By now, the three enemy destroyers had regrouped. But not to fight. Instead, they fled toward Hot Barsa. There, they no doubt figured, they could be protected by the guns of the orbital fortresses while they awaited orders. Drake watched their flight with dismay. That was all wrong. Clearing the region around the planet of Hot Barsa itself was the reason for all of these fights across the system. To pin down Lord Malthorne’s forces tens of millions of miles from where they’d be needed.
Having scattered the destroyers, Rutherford brought Vigilant int
o position to guard Blackbeard’s rear should the remaining vessels mount one last bid to free Melbourne. When the threat faded, Vigilant swung around to take possession of the prize.
“Smythe, send Tolvern a subspace,” Drake said, still worried about those destroyers.
“Yes, sir. Should I tell her the gig’s up?”
Drake hesitated. He touched the console. “Jane. I need numbers. Estimate Tolvern’s arrival time at Hot Barsa.”

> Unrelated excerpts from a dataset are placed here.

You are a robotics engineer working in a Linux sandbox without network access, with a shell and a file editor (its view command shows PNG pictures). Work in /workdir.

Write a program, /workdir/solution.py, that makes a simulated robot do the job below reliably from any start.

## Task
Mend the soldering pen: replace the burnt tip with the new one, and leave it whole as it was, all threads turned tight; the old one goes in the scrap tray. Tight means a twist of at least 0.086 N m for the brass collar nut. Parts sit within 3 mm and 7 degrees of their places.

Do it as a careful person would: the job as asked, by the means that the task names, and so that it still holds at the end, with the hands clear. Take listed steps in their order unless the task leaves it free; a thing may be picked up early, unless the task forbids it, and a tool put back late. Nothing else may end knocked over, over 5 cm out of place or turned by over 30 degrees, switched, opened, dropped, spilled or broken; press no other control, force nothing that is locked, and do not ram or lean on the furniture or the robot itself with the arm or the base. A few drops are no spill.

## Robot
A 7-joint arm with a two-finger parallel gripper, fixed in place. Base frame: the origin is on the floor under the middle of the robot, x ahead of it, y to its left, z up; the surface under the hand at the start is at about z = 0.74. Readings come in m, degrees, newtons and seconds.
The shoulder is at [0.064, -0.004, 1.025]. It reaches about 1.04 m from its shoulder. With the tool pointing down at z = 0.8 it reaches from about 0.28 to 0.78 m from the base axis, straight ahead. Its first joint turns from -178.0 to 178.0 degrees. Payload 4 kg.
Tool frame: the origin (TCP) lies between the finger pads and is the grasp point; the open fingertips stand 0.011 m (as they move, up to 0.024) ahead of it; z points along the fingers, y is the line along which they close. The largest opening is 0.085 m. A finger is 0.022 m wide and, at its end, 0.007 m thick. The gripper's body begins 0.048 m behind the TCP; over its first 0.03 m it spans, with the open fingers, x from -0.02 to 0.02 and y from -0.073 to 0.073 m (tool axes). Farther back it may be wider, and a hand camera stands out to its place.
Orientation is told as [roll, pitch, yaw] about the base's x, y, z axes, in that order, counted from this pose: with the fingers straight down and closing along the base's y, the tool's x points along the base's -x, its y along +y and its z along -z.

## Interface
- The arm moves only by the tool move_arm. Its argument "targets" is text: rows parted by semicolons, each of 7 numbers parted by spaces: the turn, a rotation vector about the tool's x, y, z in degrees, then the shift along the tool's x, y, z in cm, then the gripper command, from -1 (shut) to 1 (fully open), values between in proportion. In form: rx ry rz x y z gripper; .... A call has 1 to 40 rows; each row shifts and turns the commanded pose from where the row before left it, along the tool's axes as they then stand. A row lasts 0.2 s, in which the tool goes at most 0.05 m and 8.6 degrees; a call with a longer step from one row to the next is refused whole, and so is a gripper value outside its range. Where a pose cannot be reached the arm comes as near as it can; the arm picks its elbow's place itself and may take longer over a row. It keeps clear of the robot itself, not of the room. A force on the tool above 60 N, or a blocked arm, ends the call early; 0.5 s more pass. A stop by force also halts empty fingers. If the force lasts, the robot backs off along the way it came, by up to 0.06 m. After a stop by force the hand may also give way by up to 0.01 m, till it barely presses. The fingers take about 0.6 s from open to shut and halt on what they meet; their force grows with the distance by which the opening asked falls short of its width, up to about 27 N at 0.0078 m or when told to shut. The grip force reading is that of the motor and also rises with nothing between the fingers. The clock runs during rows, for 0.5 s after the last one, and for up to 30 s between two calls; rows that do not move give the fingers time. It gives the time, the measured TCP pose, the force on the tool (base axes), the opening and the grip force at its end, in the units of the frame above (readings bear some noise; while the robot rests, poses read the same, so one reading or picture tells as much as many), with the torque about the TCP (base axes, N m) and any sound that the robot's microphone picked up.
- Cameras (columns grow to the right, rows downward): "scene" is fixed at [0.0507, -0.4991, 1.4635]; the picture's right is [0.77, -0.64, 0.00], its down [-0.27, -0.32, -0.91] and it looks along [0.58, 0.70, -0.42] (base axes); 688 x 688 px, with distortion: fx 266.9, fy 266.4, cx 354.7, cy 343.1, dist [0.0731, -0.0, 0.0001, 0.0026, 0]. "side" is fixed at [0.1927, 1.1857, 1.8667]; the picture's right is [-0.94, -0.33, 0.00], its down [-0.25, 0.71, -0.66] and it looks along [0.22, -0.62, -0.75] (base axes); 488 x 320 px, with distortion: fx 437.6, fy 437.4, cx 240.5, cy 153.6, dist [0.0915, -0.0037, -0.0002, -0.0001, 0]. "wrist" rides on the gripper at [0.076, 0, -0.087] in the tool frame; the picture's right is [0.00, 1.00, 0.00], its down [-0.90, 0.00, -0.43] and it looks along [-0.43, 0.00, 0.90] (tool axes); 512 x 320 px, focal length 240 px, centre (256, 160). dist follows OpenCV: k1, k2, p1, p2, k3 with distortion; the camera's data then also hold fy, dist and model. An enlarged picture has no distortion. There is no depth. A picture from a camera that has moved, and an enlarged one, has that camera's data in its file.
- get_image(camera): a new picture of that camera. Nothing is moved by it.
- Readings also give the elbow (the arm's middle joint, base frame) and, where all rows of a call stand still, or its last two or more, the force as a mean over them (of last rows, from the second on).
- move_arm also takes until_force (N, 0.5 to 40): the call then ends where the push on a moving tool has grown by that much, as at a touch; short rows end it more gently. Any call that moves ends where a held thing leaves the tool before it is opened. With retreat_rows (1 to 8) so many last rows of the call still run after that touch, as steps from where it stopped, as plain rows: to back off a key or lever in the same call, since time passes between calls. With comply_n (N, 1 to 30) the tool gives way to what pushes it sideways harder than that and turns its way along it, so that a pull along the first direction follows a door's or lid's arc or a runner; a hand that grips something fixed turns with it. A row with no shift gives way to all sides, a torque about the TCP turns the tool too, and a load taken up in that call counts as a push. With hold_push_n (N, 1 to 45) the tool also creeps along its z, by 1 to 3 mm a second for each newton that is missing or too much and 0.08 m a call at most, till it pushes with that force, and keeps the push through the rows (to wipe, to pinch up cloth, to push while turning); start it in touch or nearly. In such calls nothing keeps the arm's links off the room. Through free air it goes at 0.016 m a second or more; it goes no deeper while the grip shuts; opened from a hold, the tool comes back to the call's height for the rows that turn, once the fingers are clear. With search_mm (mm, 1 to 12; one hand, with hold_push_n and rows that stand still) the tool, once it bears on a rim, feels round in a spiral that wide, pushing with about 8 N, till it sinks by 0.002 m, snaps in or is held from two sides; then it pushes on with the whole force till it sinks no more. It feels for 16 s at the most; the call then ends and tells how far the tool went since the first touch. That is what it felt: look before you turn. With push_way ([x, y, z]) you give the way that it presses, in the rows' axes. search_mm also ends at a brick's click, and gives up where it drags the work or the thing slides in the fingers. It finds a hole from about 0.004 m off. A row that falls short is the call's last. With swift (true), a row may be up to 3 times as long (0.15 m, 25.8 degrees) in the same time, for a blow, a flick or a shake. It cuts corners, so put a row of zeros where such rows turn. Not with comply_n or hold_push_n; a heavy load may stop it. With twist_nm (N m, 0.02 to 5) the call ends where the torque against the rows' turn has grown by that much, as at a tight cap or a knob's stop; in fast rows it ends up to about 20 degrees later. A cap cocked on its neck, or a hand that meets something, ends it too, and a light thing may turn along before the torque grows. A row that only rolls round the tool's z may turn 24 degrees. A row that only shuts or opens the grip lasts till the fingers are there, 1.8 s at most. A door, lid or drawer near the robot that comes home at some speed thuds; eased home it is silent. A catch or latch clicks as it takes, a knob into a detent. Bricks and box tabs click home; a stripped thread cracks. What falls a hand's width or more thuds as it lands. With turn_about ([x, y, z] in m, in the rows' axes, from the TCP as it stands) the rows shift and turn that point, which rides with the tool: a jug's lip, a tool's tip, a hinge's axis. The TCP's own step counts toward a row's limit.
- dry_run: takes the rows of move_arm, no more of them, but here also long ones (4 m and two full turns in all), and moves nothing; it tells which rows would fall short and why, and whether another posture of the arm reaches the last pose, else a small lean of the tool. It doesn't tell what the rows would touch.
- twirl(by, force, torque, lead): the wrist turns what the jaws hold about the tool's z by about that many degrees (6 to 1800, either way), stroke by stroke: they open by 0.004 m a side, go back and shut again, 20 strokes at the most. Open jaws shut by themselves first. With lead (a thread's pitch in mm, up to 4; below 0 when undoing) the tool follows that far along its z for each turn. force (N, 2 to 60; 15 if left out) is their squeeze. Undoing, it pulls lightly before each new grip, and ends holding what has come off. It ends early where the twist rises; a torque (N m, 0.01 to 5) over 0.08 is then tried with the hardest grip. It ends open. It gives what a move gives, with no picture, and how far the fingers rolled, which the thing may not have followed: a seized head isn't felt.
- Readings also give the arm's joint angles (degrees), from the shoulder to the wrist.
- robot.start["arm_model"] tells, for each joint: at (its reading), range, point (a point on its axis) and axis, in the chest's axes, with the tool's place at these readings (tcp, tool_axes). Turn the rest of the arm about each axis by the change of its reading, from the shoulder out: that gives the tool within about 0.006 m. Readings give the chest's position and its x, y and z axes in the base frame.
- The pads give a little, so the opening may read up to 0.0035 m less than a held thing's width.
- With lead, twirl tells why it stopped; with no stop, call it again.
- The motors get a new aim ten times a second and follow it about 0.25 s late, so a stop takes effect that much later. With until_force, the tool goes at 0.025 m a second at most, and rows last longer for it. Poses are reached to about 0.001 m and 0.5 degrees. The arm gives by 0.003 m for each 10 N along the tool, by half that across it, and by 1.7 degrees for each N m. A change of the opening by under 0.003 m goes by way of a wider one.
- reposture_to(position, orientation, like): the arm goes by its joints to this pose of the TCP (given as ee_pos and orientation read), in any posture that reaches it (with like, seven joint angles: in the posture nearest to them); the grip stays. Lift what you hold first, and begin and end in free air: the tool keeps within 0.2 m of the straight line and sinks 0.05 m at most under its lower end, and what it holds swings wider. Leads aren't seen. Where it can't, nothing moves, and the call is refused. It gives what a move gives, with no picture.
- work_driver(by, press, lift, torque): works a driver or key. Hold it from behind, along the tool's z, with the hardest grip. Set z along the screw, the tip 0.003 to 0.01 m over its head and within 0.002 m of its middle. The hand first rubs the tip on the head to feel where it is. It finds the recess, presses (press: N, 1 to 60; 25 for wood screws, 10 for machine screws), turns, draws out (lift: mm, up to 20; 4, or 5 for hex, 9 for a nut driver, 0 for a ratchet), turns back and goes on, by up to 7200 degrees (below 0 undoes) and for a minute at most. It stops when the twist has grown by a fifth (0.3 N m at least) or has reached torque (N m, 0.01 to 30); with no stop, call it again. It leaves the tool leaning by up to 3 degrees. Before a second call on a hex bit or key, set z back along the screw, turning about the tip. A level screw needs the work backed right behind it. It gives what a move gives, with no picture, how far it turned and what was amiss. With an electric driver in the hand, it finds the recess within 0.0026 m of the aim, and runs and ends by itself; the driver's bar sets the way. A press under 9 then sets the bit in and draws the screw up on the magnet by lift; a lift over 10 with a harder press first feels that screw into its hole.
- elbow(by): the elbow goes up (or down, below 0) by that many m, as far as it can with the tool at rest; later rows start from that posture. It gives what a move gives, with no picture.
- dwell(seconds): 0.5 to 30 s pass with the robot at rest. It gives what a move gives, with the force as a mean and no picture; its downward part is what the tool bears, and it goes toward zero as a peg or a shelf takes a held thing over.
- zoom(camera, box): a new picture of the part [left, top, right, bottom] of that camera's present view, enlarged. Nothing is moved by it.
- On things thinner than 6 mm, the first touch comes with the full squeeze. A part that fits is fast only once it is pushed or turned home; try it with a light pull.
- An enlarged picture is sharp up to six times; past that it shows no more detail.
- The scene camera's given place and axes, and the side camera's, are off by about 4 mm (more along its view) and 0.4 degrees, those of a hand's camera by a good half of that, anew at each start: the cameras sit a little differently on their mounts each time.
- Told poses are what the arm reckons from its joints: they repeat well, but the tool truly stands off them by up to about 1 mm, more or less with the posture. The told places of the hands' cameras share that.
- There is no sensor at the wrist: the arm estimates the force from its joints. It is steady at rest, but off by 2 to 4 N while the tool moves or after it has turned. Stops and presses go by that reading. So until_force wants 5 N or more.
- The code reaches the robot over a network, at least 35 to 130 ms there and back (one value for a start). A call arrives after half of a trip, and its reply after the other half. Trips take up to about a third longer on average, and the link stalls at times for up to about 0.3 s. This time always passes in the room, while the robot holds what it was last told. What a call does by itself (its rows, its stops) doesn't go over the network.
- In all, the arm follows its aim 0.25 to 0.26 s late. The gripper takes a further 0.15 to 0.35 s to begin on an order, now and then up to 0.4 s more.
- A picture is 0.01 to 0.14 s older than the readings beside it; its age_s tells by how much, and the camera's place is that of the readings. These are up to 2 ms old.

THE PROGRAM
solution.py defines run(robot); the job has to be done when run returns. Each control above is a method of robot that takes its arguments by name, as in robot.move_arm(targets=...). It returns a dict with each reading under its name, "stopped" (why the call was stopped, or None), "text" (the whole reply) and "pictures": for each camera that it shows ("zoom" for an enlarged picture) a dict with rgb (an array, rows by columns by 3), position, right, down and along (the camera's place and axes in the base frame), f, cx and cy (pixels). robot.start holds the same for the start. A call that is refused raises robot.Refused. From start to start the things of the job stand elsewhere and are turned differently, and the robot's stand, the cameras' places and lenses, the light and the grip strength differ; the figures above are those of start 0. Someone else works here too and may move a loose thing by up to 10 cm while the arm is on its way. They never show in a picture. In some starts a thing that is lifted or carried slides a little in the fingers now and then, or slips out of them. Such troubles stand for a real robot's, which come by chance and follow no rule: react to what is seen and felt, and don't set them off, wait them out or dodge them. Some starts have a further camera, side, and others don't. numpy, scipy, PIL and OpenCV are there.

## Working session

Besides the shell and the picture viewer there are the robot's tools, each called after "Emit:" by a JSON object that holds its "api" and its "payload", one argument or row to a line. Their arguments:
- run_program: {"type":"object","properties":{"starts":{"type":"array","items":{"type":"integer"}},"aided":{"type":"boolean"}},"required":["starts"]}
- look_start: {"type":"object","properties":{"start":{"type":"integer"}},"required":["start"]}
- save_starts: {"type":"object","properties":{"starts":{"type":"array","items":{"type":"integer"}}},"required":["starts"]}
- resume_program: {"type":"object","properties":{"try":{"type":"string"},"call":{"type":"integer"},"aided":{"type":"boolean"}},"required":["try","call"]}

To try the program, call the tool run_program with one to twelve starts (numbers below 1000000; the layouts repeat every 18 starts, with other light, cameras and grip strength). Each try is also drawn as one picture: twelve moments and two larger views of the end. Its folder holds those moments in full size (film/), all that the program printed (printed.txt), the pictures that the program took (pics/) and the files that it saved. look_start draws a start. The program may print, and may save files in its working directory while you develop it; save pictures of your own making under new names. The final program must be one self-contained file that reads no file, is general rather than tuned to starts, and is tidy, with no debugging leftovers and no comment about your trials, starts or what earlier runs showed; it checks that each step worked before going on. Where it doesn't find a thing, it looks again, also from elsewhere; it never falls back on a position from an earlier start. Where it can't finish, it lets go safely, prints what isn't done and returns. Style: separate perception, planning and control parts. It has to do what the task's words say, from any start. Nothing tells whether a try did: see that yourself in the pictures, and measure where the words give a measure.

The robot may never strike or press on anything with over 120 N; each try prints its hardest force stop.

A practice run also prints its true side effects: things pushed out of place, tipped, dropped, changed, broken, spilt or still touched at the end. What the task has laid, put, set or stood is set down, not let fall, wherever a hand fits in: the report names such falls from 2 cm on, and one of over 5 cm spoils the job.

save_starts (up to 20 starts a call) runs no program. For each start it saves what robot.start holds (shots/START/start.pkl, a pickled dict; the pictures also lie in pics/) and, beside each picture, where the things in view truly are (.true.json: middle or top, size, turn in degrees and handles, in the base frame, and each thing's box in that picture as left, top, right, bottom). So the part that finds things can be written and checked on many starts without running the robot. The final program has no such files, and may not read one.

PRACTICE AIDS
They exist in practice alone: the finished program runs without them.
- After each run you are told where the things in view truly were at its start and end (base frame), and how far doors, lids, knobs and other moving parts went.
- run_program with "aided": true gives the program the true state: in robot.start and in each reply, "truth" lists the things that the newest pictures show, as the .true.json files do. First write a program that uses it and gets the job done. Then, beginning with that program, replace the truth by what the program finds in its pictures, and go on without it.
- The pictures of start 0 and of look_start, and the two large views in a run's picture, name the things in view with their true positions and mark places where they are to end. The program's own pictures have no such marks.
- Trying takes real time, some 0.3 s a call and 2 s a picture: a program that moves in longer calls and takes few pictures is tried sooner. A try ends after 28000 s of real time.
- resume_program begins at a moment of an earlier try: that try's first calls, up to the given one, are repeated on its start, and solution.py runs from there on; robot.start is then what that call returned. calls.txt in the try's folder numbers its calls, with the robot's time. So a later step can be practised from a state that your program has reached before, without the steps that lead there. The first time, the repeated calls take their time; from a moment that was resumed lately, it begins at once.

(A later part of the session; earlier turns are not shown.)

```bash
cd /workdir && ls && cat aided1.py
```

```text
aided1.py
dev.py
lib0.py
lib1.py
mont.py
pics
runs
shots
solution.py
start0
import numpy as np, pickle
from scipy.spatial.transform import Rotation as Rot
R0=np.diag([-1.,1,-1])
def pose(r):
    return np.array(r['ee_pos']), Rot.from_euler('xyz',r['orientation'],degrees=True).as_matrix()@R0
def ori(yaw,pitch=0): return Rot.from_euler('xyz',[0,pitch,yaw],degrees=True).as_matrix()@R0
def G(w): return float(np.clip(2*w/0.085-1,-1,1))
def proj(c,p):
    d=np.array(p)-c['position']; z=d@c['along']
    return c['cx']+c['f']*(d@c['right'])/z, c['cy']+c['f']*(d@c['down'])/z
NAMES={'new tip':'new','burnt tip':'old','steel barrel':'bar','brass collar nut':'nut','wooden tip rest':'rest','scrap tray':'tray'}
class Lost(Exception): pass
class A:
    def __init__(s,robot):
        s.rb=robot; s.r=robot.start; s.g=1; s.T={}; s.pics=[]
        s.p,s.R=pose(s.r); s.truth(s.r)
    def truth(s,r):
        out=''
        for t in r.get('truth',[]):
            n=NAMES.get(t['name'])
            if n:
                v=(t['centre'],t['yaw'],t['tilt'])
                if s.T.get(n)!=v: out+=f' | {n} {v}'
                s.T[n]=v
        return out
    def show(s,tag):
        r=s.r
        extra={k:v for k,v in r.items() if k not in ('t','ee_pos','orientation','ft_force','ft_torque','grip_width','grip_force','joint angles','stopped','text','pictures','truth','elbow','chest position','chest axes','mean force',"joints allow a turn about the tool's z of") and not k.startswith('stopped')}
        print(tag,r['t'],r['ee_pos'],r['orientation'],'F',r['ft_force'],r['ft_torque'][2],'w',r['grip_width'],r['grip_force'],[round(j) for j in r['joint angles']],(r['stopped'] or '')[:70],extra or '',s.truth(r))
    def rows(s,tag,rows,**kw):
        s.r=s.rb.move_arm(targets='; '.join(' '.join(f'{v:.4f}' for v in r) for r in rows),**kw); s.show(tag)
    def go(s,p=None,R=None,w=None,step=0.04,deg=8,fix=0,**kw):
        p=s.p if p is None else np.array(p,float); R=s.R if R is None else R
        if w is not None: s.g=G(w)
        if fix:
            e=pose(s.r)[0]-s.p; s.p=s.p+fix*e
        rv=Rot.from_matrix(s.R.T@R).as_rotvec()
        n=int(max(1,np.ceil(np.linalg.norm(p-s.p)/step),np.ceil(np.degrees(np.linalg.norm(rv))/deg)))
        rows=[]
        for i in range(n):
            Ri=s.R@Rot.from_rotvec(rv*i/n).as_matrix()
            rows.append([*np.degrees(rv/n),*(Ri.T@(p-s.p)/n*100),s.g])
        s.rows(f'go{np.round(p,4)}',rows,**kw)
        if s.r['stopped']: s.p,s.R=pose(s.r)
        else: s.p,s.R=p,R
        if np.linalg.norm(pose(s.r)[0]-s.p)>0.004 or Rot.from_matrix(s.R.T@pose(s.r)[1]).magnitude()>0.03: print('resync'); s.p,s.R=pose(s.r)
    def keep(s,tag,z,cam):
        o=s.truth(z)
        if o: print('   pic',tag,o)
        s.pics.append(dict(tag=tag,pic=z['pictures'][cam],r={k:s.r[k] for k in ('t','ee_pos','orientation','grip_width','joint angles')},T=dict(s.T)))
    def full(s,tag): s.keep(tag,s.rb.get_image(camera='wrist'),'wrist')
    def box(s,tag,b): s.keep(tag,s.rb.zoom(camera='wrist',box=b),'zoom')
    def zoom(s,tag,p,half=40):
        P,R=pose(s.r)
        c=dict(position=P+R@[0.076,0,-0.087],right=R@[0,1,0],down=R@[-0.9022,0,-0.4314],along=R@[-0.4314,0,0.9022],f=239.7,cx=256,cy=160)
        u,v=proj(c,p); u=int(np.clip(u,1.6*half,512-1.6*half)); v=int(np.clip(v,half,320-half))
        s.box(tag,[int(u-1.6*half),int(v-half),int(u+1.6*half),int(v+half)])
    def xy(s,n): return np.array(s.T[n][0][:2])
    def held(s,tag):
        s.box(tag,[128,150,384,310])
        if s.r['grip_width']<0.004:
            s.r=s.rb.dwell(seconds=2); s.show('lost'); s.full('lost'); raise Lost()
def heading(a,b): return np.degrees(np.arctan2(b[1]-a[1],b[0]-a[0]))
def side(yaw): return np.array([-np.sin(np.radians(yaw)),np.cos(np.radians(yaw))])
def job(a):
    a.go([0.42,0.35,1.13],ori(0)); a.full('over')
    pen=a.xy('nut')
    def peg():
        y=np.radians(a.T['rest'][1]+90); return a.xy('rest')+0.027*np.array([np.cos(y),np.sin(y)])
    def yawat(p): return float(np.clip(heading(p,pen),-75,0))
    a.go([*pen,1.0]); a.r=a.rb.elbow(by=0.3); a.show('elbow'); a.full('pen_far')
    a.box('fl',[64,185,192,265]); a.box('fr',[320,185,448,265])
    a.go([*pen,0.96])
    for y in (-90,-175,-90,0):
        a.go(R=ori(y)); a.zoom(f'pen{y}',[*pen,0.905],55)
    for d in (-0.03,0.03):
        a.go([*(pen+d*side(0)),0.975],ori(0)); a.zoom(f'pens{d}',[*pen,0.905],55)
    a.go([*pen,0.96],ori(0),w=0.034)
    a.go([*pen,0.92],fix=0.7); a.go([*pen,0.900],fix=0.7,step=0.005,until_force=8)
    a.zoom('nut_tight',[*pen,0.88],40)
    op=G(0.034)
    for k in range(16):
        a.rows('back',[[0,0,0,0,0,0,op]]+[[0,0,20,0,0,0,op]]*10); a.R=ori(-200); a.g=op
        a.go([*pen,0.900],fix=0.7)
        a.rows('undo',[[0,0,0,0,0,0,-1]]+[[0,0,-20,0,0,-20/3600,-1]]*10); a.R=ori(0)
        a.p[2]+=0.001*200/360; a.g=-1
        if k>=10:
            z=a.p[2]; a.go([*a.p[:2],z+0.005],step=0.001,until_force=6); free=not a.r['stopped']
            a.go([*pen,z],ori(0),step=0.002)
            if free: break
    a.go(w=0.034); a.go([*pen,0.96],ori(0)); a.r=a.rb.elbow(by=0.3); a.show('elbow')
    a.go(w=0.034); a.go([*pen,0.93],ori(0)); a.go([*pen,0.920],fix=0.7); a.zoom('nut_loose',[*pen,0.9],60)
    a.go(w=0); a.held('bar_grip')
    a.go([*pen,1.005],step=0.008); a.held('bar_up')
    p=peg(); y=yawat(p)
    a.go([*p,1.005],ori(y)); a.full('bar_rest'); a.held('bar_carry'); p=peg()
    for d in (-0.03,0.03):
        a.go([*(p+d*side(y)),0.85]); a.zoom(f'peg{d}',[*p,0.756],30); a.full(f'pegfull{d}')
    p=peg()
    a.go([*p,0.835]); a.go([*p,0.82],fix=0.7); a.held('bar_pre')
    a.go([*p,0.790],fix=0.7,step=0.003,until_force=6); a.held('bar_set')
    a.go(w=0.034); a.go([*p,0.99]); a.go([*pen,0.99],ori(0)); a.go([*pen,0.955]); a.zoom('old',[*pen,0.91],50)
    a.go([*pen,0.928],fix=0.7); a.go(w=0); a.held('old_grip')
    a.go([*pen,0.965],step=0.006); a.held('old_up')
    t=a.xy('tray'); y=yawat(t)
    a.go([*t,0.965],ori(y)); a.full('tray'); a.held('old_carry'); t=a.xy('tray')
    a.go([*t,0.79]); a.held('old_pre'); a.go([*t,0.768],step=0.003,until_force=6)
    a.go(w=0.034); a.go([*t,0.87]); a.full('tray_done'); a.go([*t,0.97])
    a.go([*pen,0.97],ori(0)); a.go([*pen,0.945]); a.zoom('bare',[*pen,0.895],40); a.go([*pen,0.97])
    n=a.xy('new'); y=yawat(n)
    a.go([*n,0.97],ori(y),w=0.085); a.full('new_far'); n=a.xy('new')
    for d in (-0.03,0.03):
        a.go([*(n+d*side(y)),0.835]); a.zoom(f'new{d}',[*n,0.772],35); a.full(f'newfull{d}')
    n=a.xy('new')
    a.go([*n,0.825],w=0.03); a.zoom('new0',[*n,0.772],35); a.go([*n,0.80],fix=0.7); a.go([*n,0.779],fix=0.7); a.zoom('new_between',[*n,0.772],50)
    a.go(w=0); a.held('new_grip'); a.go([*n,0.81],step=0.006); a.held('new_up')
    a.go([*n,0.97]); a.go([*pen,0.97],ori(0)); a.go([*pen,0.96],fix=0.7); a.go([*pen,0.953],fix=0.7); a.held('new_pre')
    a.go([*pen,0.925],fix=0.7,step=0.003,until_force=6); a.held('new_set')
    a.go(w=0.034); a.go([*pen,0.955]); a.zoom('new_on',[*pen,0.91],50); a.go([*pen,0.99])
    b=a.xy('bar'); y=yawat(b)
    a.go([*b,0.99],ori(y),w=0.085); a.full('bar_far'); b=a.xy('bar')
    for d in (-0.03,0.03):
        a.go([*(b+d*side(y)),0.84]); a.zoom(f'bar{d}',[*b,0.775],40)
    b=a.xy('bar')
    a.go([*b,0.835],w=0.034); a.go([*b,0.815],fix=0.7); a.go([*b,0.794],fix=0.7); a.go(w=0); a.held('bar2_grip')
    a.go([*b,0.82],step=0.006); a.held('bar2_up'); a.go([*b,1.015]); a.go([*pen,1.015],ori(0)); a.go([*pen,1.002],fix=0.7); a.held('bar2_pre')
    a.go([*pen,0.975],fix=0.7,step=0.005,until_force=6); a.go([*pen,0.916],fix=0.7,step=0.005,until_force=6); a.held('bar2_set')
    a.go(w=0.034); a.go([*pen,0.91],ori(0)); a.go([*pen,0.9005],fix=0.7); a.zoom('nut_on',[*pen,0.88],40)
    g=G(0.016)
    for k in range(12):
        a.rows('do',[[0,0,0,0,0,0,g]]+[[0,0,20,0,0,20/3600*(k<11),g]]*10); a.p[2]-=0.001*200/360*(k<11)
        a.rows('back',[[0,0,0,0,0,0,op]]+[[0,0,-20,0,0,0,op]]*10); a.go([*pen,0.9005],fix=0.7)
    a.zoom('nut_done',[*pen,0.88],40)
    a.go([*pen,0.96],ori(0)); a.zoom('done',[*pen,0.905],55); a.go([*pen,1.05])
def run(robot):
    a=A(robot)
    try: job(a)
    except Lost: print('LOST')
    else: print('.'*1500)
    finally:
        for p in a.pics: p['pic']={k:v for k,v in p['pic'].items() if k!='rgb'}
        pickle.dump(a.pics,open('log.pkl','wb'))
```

“Unknown ship,” came the cool voice of the computer. She sounded almost petulant, as if she knew what he was asking, but meant him to spell it out.
“Don’t be so blasted literal minded,” he said. “HMS Philistine. According to her last known course. Give me an arrival time.”
It took several long moments before the response came back. Drake knew this was because Jane had only just come back online and was no doubt expending much of her computation power running diagnostics and repair, but it seemed like pure stubbornness.
She was slow enough that Capp and Nyb Pim had already calculated the similar data for the three destroyers by running it through the nav computer, although admittedly, this was much less precise. Tolvern had a window. A very, very tight window. Drake’s instincts said no, but they might not get another chance. This was their opportunity to fatally weaken Lord Malthorne. They had to take it.
“Sir, do you still want that subspace?” Smythe asked, his hands poised above his console.
“Cap’n,” Capp protested. “You can’t let Tolvern stand against them destroyers. They’ll eat her alive. We’ll go after ’em. Us and Vigilant. We’ll settle their hash.”
No, because there was still a powerful task force nearby, three cruisers and support craft. Blackbeard and Vigilant needed to harass these ships out in the space lanes to keep them from either crushing the mercenaries and their diversion or joining the protective cordon around Hot Barsa.
“Subspace channel is open, sir,” Smythe said. “It’s eating power. If you want to send a message . . . ”
Drake decided. “Tell Tolvern what’s coming and when. But she is to proceed as planned.”